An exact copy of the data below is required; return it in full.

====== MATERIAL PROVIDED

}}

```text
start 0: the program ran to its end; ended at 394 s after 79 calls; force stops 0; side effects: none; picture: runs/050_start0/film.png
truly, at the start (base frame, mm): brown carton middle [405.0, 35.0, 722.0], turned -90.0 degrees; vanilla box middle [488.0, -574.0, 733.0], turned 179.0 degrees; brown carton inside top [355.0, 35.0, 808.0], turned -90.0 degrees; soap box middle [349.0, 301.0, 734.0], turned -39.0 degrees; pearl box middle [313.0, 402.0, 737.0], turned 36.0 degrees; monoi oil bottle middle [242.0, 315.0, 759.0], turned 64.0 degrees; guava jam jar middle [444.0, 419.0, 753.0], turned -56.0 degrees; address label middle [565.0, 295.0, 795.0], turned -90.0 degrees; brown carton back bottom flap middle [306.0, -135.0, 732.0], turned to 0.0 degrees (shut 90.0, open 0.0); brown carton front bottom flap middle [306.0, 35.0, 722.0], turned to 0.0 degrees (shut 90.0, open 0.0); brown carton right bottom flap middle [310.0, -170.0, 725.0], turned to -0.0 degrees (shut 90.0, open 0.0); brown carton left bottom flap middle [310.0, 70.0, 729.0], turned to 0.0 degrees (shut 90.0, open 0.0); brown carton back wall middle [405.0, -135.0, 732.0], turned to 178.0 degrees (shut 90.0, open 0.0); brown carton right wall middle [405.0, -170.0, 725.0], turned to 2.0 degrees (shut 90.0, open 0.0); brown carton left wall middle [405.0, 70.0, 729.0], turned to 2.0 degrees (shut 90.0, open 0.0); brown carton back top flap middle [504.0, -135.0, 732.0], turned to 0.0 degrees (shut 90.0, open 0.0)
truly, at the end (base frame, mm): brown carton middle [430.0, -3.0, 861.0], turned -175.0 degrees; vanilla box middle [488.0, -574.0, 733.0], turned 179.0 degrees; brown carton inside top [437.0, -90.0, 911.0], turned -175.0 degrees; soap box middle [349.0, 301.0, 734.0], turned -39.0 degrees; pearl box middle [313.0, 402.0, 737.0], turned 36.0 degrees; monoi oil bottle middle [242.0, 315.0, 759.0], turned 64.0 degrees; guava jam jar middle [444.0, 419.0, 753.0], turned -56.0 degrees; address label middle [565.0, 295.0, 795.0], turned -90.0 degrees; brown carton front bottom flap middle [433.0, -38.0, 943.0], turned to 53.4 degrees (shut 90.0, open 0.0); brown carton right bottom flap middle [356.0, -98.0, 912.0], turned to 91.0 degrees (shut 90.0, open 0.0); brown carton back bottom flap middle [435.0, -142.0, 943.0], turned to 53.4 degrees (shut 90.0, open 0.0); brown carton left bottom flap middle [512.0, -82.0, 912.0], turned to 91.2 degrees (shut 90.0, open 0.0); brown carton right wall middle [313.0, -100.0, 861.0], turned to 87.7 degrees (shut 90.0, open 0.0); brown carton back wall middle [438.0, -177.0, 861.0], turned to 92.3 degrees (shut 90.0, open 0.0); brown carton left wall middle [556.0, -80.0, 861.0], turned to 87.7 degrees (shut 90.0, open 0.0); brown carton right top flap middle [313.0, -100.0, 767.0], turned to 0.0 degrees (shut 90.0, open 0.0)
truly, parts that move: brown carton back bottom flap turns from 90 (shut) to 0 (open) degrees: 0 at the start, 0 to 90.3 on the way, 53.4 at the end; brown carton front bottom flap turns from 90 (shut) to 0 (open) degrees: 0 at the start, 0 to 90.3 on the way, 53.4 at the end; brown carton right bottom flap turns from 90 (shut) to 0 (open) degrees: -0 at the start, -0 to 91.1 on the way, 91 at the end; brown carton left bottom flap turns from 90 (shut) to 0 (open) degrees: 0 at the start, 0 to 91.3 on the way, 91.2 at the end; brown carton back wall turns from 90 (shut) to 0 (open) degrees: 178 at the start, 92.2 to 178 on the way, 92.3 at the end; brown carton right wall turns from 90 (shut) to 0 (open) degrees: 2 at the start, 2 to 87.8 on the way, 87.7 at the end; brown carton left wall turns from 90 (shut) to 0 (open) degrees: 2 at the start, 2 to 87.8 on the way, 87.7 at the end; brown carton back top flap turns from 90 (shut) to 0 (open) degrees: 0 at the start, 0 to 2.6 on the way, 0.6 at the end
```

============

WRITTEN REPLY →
}}

```text
start 0: the program ran to its end; ended at 394 s after 79 calls; force stops 0; side effects: none; picture: runs/050_start0/film.png
truly, at the start (base frame, mm): brown carton middle [405.0, 35.0, 722.0], turned -90.0 degrees; vanilla box middle [488.0, -574.0, 733.0], turned 179.0 degrees; brown carton inside top [355.0, 35.0, 808.0], turned -90.0 degrees; soap box middle [349.0, 301.0, 734.0], turned -39.0 degrees; pearl box middle [313.0, 402.0, 737.0], turned 36.0 degrees; monoi oil bottle middle [242.0, 315.0, 759.0], turned 64.0 degrees; guava jam jar middle [444.0, 419.0, 753.0], turned -56.0 degrees; address label middle [565.0, 295.0, 795.0], turned -90.0 degrees; brown carton back bottom flap middle [306.0, -135.0, 732.0], turned to 0.0 degrees (shut 90.0, open 0.0); brown carton front bottom flap middle [306.0, 35.0, 722.0], turned to 0.0 degrees (shut 90.0, open 0.0); brown carton right bottom flap middle [310.0, -170.0, 725.0], turned to -0.0 degrees (shut 90.0, open 0.0); brown carton left bottom flap middle [310.0, 70.0, 729.0], turned to 0.0 degrees (shut 90.0, open 0.0); brown carton back wall middle [405.0, -135.0, 732.0], turned to 178.0 degrees (shut 90.0, open 0.0); brown carton right wall middle [405.0, -170.0, 725.0], turned to 2.0 degrees (shut 90.0, open 0.0); brown carton left wall middle [405.0, 70.0, 729.0], turned to 2.0 degrees (shut 90.0, open 0.0); brown carton back top flap middle [504.0, -135.0, 732.0], turned to 0.0 degrees (shut 90.0, open 0.0)
truly, at the end (base frame, mm): brown carton middle [430.0, -3.0, 861.0], turned -175.0 degrees; vanilla box middle [488.0, -574.0, 733.0], turned 179.0 degrees; brown carton inside top [437.0, -90.0, 911.0], turned -175.0 degrees; soap box middle [349.0, 301.0, 734.0], turned -39.0 degrees; pearl box middle [313.0, 402.0, 737.0], turned 36.0 degrees; monoi oil bottle middle [242.0, 315.0, 759.0], turned 64.0 degrees; guava jam jar middle [444.0, 419.0, 753.0], turned -56.0 degrees; address label middle [565.0, 295.0, 795.0], turned -90.0 degrees; brown carton front bottom flap middle [433.0, -38.0, 943.0], turned to 53.4 degrees (shut 90.0, open 0.0); brown carton right bottom flap middle [356.0, -98.0, 912.0], turned to 91.0 degrees (shut 90.0, open 0.0); brown carton back bottom flap middle [435.0, -142.0, 943.0], turned to 53.4 degrees (shut 90.0, open 0.0); brown carton left bottom flap middle [512.0, -82.0, 912.0], turned to 91.2 degrees (shut 90.0, open 0.0); brown carton right wall middle [313.0, -100.0, 861.0], turned to 87.7 degrees (shut 90.0, open 0.0); brown carton back wall middle [438.0, -177.0, 861.0], turned to 92.3 degrees (shut 90.0, open 0.0); brown carton left wall middle [556.0, -80.0, 861.0], turned to 87.7 degrees (shut 90.0, open 0.0); brown carton right top flap middle [313.0, -100.0, 767.0], turned to 0.0 degrees (shut 90.0, open 0.0)
truly, parts that move: brown carton back bottom flap turns from 90 (shut) to 0 (open) degrees: 0 at the start, 0 to 90.3 on the way, 53.4 at the end; brown carton front bottom flap turns from 90 (shut) to 0 (open) degrees: 0 at the start, 0 to 90.3 on the way, 53.4 at the end; brown carton right bottom flap turns from 90 (shut) to 0 (open) degrees: -0 at the start, -0 to 91.1 on the way, 91 at the end; brown carton left bottom flap turns from 90 (shut) to 0 (open) degrees: 0 at the start, 0 to 91.3 on the way, 91.2 at the end; brown carton back wall turns from 90 (shut) to 0 (open) degrees: 178 at the start, 92.2 to 178 on the way, 92.3 at the end; brown carton right wall turns from 90 (shut) to 0 (open) degrees: 2 at the start, 2 to 87.8 on the way, 87.7 at the end; brown carton left wall turns from 90 (shut) to 0 (open) degrees: 2 at the start, 2 to 87.8 on the way, 87.7 at the end; brown carton back top flap turns from 90 (shut) to 0 (open) degrees: 0 at the start, 0 to 2.6 on the way, 0.6 at the end
```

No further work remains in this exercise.